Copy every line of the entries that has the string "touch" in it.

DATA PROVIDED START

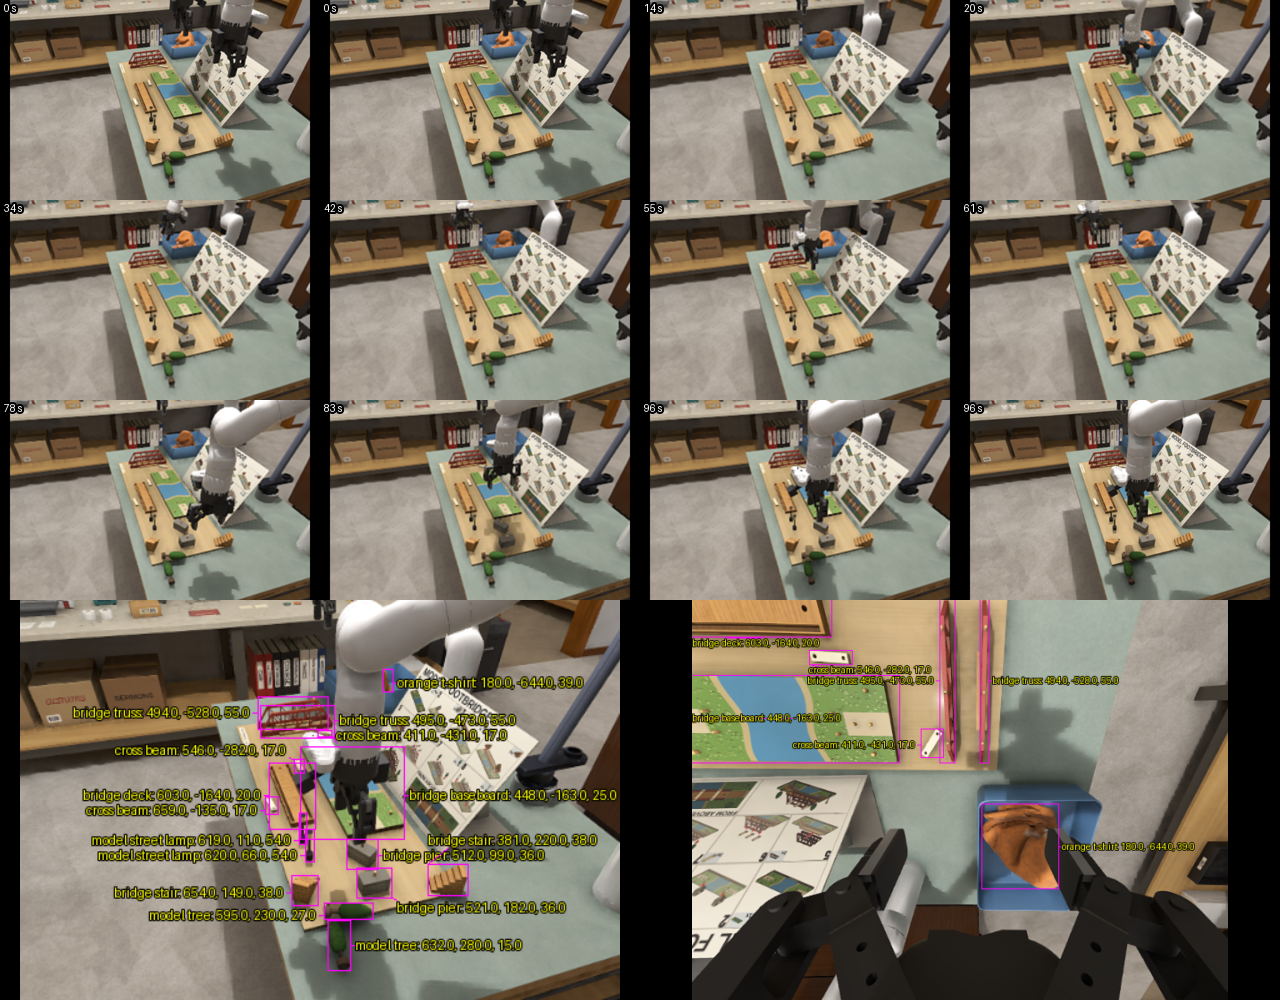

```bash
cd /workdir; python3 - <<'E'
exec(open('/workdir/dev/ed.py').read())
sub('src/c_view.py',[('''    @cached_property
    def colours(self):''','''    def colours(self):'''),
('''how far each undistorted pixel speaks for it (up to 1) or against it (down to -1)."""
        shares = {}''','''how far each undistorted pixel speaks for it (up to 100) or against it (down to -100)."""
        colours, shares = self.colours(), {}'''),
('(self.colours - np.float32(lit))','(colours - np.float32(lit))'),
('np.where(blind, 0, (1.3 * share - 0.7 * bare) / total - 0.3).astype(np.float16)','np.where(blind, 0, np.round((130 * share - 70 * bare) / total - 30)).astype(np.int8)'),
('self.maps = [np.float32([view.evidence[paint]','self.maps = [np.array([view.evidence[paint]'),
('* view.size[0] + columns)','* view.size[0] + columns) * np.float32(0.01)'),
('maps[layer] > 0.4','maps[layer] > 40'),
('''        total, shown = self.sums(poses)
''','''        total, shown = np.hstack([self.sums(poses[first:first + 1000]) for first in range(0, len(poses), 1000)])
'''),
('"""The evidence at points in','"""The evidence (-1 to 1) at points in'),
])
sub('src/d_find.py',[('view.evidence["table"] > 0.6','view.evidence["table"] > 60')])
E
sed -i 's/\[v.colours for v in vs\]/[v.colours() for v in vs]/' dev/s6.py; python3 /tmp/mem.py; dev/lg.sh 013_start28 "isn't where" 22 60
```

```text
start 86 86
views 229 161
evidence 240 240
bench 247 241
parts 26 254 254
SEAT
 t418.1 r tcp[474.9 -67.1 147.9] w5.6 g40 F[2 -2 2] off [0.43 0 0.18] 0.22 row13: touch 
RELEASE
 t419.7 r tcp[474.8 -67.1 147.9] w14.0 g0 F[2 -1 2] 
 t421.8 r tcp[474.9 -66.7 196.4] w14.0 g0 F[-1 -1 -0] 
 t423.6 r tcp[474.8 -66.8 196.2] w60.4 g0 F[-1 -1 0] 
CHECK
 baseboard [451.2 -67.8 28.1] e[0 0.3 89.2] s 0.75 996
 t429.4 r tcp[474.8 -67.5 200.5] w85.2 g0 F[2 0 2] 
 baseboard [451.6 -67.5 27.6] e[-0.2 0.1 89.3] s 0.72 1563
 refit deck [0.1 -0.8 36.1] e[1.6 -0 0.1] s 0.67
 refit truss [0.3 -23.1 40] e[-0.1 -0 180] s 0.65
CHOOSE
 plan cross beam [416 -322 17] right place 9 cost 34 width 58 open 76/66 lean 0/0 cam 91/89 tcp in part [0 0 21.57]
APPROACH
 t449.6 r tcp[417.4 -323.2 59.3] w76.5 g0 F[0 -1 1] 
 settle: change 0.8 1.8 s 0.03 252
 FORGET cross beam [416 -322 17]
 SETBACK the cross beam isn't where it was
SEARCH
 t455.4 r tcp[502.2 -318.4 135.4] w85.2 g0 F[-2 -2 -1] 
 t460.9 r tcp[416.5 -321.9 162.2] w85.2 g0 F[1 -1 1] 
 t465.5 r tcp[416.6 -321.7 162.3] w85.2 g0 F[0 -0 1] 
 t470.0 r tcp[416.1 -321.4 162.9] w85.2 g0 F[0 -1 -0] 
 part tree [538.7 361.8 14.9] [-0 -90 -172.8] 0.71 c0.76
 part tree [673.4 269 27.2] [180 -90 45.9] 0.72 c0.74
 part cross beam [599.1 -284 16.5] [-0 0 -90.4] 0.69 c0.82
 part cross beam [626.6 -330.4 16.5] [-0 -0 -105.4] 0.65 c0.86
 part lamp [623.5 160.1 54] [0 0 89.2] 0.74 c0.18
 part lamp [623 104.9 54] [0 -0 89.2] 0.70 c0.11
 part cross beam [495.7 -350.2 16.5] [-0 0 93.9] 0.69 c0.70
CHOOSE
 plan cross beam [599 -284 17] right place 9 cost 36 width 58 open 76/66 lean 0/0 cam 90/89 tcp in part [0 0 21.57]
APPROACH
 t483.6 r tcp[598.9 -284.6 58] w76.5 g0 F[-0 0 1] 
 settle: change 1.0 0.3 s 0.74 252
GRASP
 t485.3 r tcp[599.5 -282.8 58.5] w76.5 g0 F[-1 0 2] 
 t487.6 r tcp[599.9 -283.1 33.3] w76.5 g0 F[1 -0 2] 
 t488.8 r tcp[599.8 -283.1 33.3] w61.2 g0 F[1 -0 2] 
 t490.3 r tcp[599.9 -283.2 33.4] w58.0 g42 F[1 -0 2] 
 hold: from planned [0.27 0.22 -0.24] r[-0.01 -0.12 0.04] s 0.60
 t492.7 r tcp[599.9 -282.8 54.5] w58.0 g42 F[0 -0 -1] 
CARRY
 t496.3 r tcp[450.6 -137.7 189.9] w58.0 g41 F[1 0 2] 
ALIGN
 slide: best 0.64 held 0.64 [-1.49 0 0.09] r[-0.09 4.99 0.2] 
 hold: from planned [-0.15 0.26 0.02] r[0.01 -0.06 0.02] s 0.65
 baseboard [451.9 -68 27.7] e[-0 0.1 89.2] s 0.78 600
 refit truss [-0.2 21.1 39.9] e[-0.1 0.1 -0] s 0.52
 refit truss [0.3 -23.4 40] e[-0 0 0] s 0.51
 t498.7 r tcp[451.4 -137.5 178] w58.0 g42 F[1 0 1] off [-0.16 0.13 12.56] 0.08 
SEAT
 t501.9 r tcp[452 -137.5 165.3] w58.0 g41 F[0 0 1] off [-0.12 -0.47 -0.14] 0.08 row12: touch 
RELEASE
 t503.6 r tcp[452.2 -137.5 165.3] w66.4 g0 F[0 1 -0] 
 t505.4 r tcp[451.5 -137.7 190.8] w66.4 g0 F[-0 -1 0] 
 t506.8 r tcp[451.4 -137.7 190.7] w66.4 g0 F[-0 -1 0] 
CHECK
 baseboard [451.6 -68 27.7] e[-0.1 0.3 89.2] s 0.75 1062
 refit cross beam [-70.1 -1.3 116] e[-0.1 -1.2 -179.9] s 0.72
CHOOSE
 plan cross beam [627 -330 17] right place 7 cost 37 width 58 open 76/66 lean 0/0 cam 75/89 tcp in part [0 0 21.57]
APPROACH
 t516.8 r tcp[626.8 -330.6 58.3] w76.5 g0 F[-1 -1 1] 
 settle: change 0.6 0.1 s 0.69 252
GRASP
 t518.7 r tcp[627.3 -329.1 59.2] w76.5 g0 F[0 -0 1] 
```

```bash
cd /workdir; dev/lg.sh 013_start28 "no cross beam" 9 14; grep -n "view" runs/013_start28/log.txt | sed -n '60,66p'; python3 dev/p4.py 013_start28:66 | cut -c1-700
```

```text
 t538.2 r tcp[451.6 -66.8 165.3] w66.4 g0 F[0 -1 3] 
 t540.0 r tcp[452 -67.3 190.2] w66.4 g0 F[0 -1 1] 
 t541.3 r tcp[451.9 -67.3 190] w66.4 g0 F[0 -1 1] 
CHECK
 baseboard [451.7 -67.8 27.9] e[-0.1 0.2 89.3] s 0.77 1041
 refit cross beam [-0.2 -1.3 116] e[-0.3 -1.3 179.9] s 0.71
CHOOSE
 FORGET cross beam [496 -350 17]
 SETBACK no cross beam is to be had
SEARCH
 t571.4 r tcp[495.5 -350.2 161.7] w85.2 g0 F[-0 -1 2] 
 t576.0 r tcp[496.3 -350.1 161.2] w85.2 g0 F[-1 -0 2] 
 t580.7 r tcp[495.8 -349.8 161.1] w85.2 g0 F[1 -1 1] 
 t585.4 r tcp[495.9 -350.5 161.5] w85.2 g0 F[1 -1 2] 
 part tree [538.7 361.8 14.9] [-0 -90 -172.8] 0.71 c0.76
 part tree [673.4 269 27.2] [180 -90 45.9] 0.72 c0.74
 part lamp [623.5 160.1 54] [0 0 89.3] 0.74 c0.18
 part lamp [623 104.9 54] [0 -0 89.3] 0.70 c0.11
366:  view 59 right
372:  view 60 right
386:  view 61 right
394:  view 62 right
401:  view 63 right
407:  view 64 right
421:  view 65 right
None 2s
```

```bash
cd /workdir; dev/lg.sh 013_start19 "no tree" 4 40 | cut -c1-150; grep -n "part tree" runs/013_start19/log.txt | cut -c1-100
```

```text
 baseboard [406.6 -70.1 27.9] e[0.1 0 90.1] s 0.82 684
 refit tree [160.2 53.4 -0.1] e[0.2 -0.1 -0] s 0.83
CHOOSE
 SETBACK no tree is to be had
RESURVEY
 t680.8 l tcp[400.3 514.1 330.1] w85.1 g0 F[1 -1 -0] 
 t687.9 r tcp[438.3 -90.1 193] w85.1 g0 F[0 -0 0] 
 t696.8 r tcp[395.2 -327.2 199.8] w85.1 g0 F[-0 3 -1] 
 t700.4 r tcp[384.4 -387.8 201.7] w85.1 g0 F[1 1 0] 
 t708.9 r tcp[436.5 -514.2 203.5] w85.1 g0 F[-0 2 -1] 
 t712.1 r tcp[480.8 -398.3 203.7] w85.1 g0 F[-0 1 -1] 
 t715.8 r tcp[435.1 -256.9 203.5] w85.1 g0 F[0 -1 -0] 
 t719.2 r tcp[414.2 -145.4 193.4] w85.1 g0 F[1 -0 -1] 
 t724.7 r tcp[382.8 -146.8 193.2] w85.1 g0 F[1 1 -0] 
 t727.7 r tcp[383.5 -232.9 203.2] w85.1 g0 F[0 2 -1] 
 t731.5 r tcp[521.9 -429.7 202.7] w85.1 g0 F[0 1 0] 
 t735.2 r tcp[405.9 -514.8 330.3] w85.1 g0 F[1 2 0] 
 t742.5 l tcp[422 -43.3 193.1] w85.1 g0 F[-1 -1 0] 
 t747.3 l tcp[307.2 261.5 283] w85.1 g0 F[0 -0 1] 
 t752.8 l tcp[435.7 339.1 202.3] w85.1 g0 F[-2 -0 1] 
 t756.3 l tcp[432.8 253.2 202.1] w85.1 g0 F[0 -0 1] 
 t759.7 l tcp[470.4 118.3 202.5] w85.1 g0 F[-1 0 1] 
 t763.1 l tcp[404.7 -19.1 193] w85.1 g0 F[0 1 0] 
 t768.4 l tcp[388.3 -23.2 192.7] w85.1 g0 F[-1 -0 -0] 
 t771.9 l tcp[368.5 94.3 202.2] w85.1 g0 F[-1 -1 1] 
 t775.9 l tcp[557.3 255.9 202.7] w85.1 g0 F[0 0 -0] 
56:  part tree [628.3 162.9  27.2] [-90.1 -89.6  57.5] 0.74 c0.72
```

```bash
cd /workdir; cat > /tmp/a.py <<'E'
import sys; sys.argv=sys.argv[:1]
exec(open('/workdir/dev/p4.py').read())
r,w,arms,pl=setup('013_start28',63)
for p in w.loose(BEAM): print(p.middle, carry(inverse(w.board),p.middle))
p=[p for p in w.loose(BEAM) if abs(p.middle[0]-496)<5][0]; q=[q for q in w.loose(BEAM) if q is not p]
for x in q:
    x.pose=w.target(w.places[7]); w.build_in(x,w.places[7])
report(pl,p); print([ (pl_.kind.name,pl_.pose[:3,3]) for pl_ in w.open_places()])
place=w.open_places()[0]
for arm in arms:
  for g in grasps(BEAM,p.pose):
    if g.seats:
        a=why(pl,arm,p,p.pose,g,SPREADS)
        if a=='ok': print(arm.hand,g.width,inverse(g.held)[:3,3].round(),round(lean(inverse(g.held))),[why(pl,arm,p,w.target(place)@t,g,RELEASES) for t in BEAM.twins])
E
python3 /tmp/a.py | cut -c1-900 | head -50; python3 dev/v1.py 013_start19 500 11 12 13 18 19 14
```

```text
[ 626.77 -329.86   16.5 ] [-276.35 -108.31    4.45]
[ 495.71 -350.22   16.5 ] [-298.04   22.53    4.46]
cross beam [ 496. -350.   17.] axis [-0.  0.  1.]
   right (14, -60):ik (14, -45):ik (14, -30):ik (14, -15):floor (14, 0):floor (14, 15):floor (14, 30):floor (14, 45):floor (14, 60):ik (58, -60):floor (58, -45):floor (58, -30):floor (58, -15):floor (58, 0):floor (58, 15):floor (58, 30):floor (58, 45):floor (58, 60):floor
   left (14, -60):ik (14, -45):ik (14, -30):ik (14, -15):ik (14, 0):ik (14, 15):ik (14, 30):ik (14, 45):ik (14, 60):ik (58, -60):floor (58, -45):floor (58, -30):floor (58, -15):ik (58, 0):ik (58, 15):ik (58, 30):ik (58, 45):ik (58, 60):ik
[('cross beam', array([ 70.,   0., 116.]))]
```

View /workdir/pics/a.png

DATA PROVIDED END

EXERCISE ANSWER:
 t418.1 r tcp[474.9 -67.1 147.9] w5.6 g40 F[2 -2 2] off [0.43 0 0.18] 0.22 row13: touch 
 t501.9 r tcp[452 -137.5 165.3] w58.0 g41 F[0 0 1] off [-0.12 -0.47 -0.14] 0.08 row12: touch 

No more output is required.